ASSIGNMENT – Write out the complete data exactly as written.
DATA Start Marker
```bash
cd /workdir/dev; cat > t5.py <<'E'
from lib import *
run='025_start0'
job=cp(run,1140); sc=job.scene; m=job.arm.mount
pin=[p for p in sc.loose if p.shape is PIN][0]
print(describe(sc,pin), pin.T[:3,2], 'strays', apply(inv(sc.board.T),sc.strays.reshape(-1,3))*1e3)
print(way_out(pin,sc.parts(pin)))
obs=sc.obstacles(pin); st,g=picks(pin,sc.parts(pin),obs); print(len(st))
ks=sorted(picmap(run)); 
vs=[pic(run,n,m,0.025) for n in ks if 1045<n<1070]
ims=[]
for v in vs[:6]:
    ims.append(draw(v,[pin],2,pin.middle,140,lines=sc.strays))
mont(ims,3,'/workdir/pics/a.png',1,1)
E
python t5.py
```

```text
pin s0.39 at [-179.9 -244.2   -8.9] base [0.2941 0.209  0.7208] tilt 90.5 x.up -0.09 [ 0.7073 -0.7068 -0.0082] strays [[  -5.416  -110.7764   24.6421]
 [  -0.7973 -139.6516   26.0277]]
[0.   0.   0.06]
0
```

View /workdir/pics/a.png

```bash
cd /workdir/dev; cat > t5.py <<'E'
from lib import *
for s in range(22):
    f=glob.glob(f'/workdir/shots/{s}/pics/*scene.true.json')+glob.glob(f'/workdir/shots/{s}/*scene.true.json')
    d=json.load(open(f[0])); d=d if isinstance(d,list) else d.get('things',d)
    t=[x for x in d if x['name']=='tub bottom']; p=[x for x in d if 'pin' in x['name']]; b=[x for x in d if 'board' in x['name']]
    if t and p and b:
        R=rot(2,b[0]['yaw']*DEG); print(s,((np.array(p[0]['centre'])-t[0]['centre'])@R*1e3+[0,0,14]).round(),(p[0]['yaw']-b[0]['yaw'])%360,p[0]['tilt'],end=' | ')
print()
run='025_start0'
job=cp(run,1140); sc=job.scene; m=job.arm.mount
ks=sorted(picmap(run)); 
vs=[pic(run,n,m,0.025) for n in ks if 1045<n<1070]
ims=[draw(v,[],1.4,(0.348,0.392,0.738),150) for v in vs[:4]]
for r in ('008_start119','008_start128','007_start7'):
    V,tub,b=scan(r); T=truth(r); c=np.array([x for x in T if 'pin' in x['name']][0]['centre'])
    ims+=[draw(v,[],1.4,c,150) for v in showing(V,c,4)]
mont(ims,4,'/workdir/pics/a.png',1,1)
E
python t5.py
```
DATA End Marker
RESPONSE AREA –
```bash
cd /workdir/dev; cat > t5.py <<'E'
from lib import *
run='025_start0'
job=cp(run,1140); sc=job.scene; m=job.arm.mount
pin=[p for p in sc.loose if p.shape is PIN][0]
print(describe(sc,pin), pin.T[:3,2], 'strays', apply(inv(sc.board.T),sc.strays.reshape(-1,3))*1e3)
print(way_out(pin,sc.parts(pin)))
obs=sc.obstacles(pin); st,g=picks(pin,sc.parts(pin),obs); print(len(st))
ks=sorted(picmap(run)); 
vs=[pic(run,n,m,0.025) for n in ks if 1045<n<1070]
ims=[]
for v in vs[:6]:
    ims.append(draw(v,[pin],2,pin.middle,140,lines=sc.strays))
mont(ims,3,'/workdir/pics/a.png',1,1)
E
python t5.py
```

```text
pin s0.39 at [-179.9 -244.2   -8.9] base [0.2941 0.209  0.7208] tilt 90.5 x.up -0.09 [ 0.7073 -0.7068 -0.0082] strays [[  -5.416  -110.7764   24.6421]
 [  -0.7973 -139.6516   26.0277]]
[0.   0.   0.06]
0
```

View /workdir/pics/a.png

```bash
cd /workdir/dev; cat > t5.py <<'E'
from lib import *
for s in range(22):
    f=glob.glob(f'/workdir/shots/{s}/pics/*scene.true.json')+glob.glob(f'/workdir/shots/{s}/*scene.true.json')
    d=json.load(open(f[0])); d=d if isinstance(d,list) else d.get('things',d)
    t=[x for x in d if x['name']=='tub bottom']; p=[x for x in d if 'pin' in x['name']]; b=[x for x in d if 'board' in x['name']]
    if t and p and b:
        R=rot(2,b[0]['yaw']*DEG); print(s,((np.array(p[0]['centre'])-t[0]['centre'])@R*1e3+[0,0,14]).round(),(p[0]['yaw']-b[0]['yaw'])%360,p[0]['tilt'],end=' | ')
print()
run='025_start0'
job=cp(run,1140); sc=job.scene; m=job.arm.mount
ks=sorted(picmap(run)); 
vs=[pic(run,n,m,0.025) for n in ks if 1045<n<1070]
ims=[draw(v,[],1.4,(0.348,0.392,0.738),150) for v in vs[:4]]
for r in ('008_start119','008_start128','007_start7'):
    V,tub,b=scan(r); T=truth(r); c=np.array([x for x in T if 'pin' in x['name']][0]['centre'])
    ims+=[draw(v,[],1.4,c,150) for v in showing(V,c,4)]
mont(ims,4,'/workdir/pics/a.png',1,1)
E
python t5.py
```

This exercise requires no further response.